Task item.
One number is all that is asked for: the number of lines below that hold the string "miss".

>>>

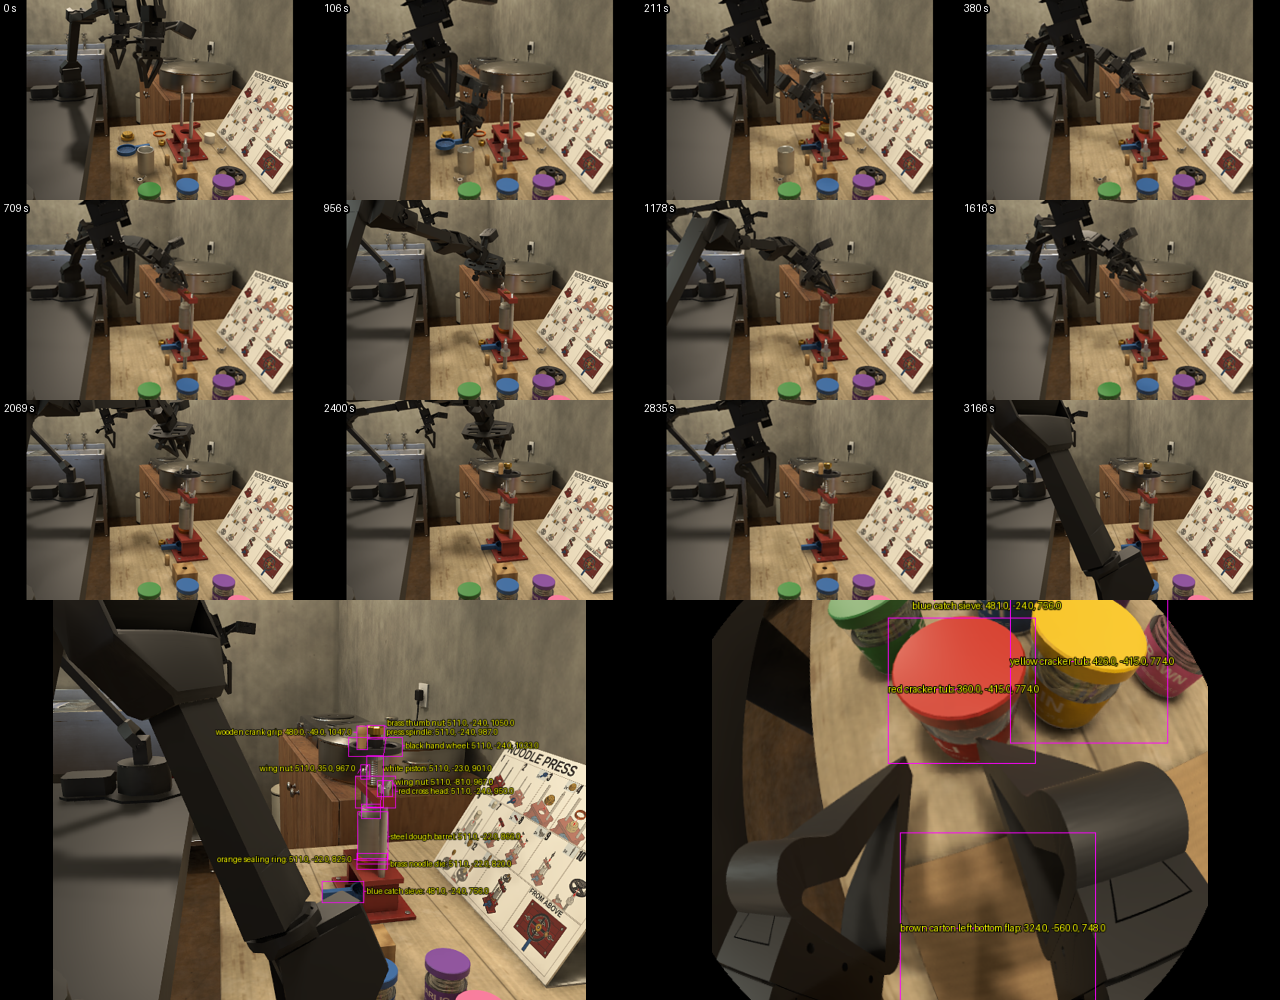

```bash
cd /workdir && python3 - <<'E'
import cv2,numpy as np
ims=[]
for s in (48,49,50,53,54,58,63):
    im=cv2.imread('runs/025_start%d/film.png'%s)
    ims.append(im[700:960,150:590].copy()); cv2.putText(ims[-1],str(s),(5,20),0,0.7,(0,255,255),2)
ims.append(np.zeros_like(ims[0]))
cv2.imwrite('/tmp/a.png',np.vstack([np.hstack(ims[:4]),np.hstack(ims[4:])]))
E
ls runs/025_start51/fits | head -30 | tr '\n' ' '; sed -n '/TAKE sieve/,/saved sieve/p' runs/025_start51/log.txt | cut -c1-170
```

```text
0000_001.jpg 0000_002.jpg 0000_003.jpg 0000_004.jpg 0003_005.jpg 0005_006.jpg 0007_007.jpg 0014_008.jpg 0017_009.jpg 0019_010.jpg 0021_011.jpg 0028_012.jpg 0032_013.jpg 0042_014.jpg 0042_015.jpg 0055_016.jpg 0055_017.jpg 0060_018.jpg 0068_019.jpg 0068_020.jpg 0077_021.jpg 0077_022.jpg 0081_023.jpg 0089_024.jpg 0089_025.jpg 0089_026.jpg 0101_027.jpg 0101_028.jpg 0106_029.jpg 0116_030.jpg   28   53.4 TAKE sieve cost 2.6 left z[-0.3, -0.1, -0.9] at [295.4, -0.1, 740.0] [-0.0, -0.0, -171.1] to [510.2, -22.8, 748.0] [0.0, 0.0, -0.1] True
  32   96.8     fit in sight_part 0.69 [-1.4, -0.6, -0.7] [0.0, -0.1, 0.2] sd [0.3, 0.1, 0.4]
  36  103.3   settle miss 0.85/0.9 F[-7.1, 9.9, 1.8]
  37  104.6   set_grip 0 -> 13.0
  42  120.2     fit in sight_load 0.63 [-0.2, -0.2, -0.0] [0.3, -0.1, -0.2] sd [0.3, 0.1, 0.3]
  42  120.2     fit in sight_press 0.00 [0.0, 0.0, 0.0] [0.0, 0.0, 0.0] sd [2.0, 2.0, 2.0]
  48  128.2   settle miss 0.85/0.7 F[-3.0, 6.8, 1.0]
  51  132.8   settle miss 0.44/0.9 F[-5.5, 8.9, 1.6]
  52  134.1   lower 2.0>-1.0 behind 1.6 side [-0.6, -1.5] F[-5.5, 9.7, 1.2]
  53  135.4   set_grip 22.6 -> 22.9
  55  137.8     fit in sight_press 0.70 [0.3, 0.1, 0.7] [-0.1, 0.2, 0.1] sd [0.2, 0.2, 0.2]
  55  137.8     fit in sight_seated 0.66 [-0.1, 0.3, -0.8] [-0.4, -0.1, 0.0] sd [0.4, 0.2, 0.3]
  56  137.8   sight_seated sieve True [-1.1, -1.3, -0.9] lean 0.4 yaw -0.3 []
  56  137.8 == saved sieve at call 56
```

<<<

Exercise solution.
3